= Antiochus (father of Seleucus I Nicator) =

4th-century BC Macedonian general

Antiochus (Greek: Ἀντίοχος; fl. 4th century BC) was a Macedonian man who lived during the time of Philip II of Macedon (ruled 359-336 BC). He originally came from Orestis, Upper Macedonia (modern-day Kastoria, Greece).

==Biography==
Antiochus served as an officer under Philip II, and gained distinction as a military general. Antiochus was from an upper noble family. His father was probably called Seleucus, his brother was called Ptolemy and he probably had a nephew called Seleucus. Antiochus married a Macedonian woman called Laodice and in about 358 BC Laodice gave birth to their son Seleucus I Nicator, who became a general of Alexander the Great and later founded and became the first king of the Seleucid Empire; she also gave birth to their daughter, Didymeia.
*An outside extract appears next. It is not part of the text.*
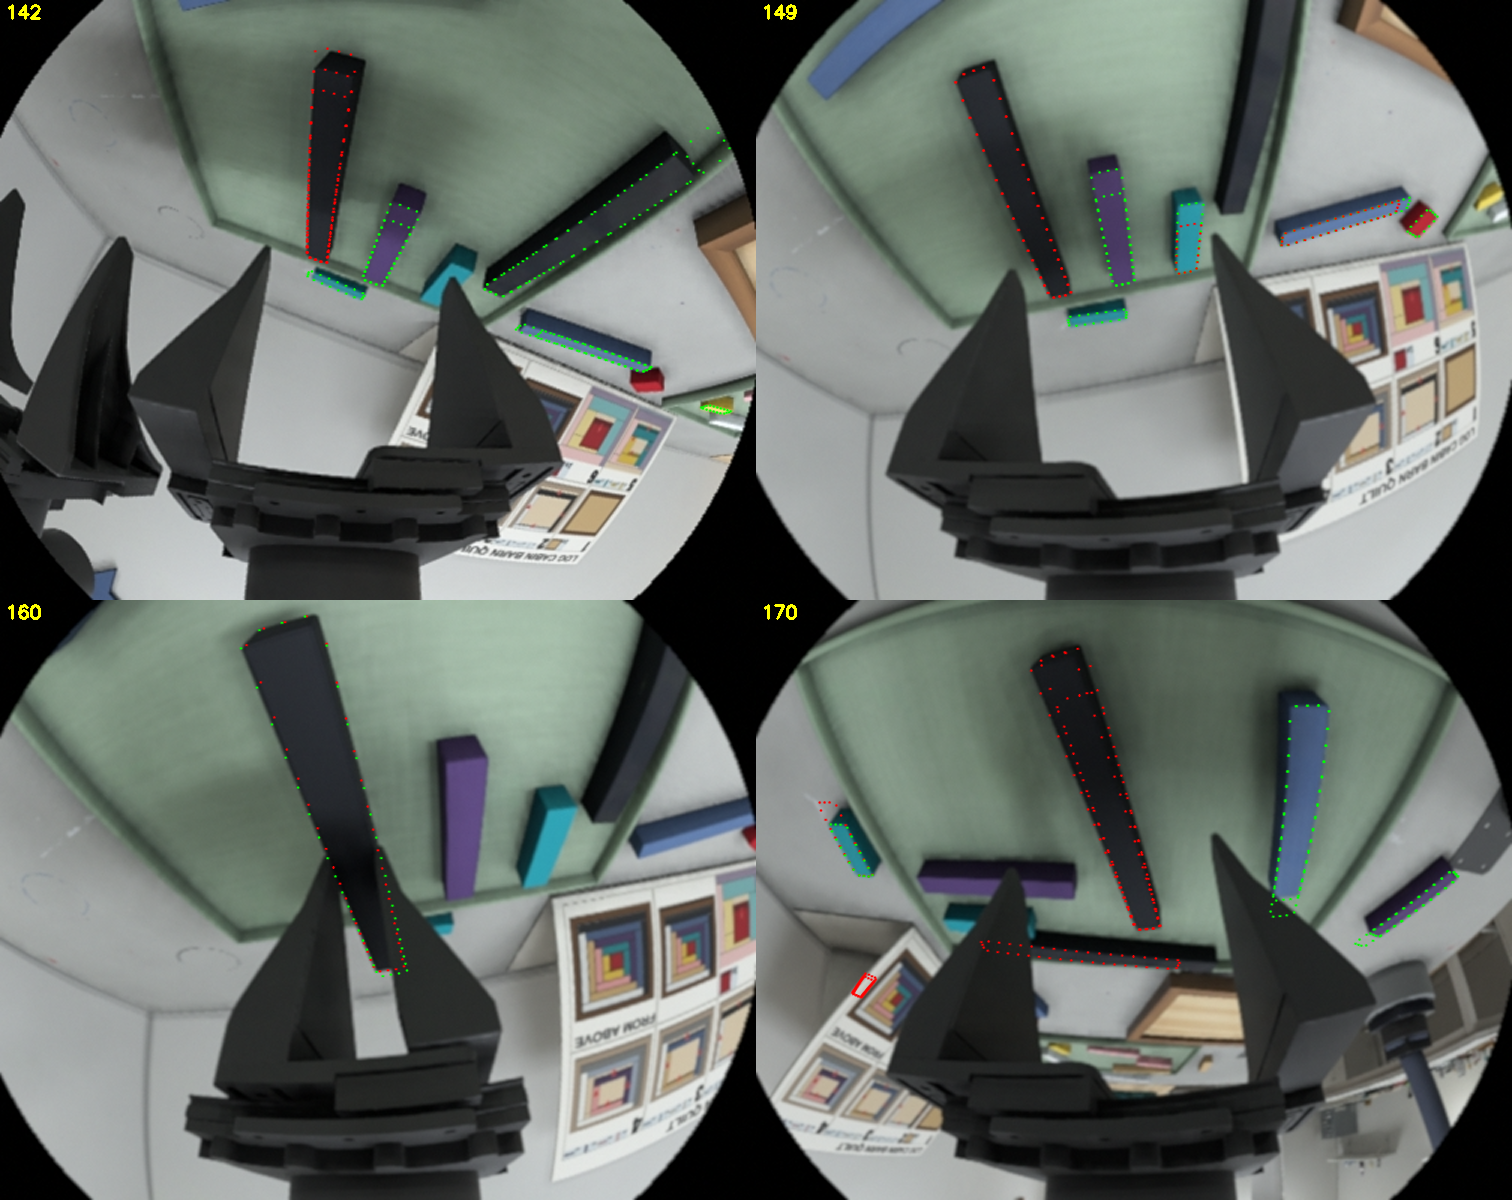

It was pretended, in consequence of a dream which Laodice had, that the god Apollo was the real father of Seleucus.

When Seleucus became king, he founded and named 16 cities in honor of his father, including the Syrian city of Antioch (now situated in modern Turkey) and the Seleucid Military Outpost, Antioch, Pisidia. Through Seleucus, Antiochus had thirteen Seleucid kings bearing his name, as well as various monarchs from the Kingdom of Commagene. Antiochus had numerous descendants through his son from the 3rd century BC until the 5th century AD and possibly beyond.

==Sources==
- John D. Grainger, Seleukos Nikator: Constructing a Hellenistic Kingdom page 2 ISBN 0-415-04701-3
- Roger Campbell-Scott, "Nimrud Dagh - A Sacred Mountain in Anatolia" pgs 194–197 in Reader’s Digest, Vanish Civilisations, Reader's Digest Services P/L, Hong Kong, 1988
- "Places in Bible Times", Reader’s Digest: Jesus and His Times, The Reader's Digest Association, Inc. Printed by Fourth Printing USA, July 1990
- D. Engels, "Prodigies and Religious Propaganda: Seleucus and Augustus", in: C. Deroux (ed.), Studies in Latin Literature and Roman History, vol. 15, Brussels 2010, 153–177.